I've spent a good part of the weekend trying to get a grip on my garden, which has gotten away from me. Sigh. I know.
Already.
A couple of weeks ago I purchased more plants, and life got a little chaotic, so they sat, in their flats. The plants were larger, and the roots sat confined in those little plastic packages. They'd become so compacted and dried that the water I'd sprinkled over the them just sat on top, and would not soak in.
Yesterday I sat and analyzed them, and came to terms with the fact that I was probably out $40 and had killed 2 flats of marigolds and a couple of jalapeno plants.
I decided I had nothing to lose by trying though, so started the day by pulling the plants out of their tight pants--I mean, their tight plastic containers--and sat them right down into tubs of water. I let them soak their feet for a day. I knew full well I might end with a couple of buckets of mud with dead plants in them, but I gave it a shot.
Here are the peppers, yesterday:
And here they are now, my coffee companions this morning:
I slept in this morning, and now on my second cup of coffee, I sit contemplating how important water is, and how it has the same effects on our human bodies as it does on those little plants, and how I wish someone would bring me some scrambled eggs.
Putting off scrambling my own eggs, then, I sat thinking about the roots of those plants. All squished in in there, taking on the shape of the container they were stuck in, growing and growing into a tight knot, and getting sicker. And once released from it, beginning to reach out and expand, and absorb what it needed to thrive again.
We really do have a lot in common with a plant, don't we?
I spoke this week with a friend that has just ended a relationship. A relationship with a "partner" that belittled her and made her feel bad about herself, and made her second guess her own good instincts. A "partner" that would turn the tables on her and trip her up and make her feel a little crazy. When you're in that relationship with someone--and look, most of us have been in that relationship with someone--that stuff trickles over, outside of the relationship--into your self-esteem, into your personal life, your job, your hobbies, your dreams, your friends, your family.

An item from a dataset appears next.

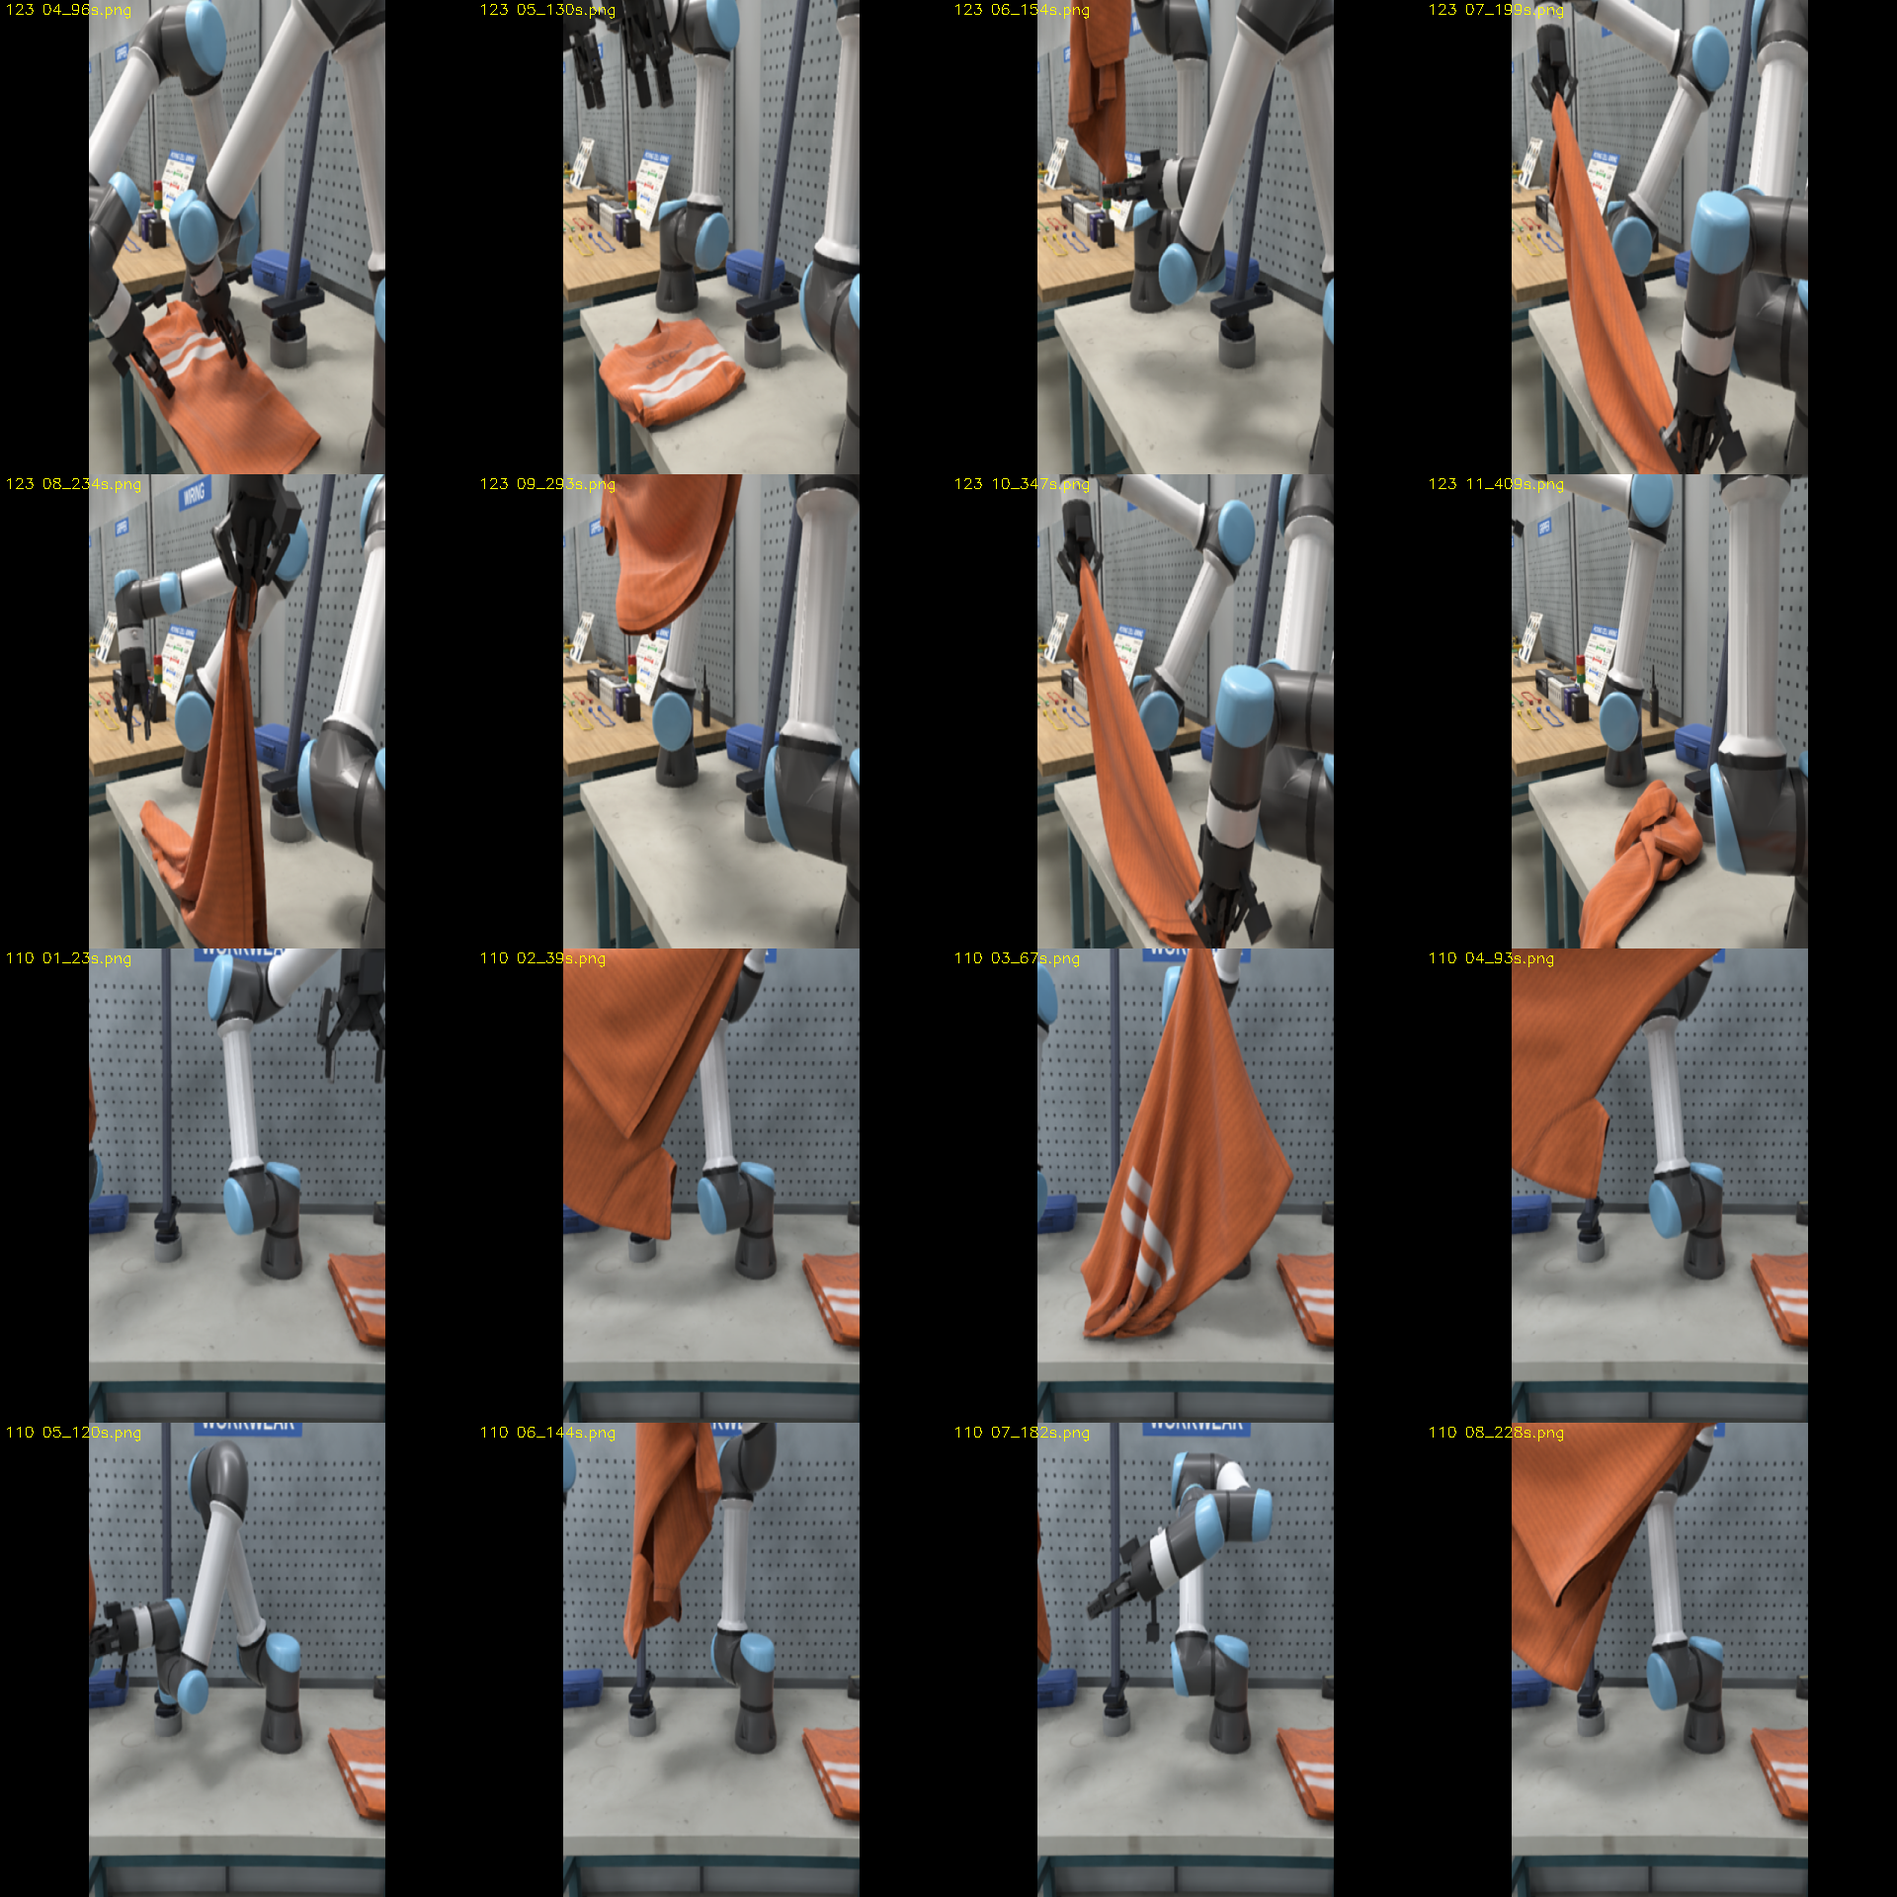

Now, entertain me, and let's say we're all plants.
My friend's ex-boyfriend--and this is not a man-bashing exercise, the situation is gender-reversible--is that shitty piece of plastic that those plants came in. That sheath that kept her from expanding her roots and reaching out and absorbing what she needs to thrive. I was there once, 30 years ago, a story for another day, but I still remember how that shitty plastic sheath can actually come to feel like home--you're planted in it, for God's Sake. You come to think you actually need it to survive--it has you convinced that it is the only thing holding you together, and you cannot live without it. You see what it does there, right? It's very sneaky plastic; that plastic is a real sonofabitch.
Note to my darling friend:
You've stepped out of the plastic flat. Be one with my jalapeno plant: Drink lots and lots of water now, and grow and grow and grow. Your reach can be endless. And the next time a piece of plastic asks you out for dinner, run for your life. You don't have to be polite to plastic; you can be downright rude. It really doesn't matter if it thinks you're a bitch, ok?
If you don't believe me, just ask my marigolds. Marigolds don't lie.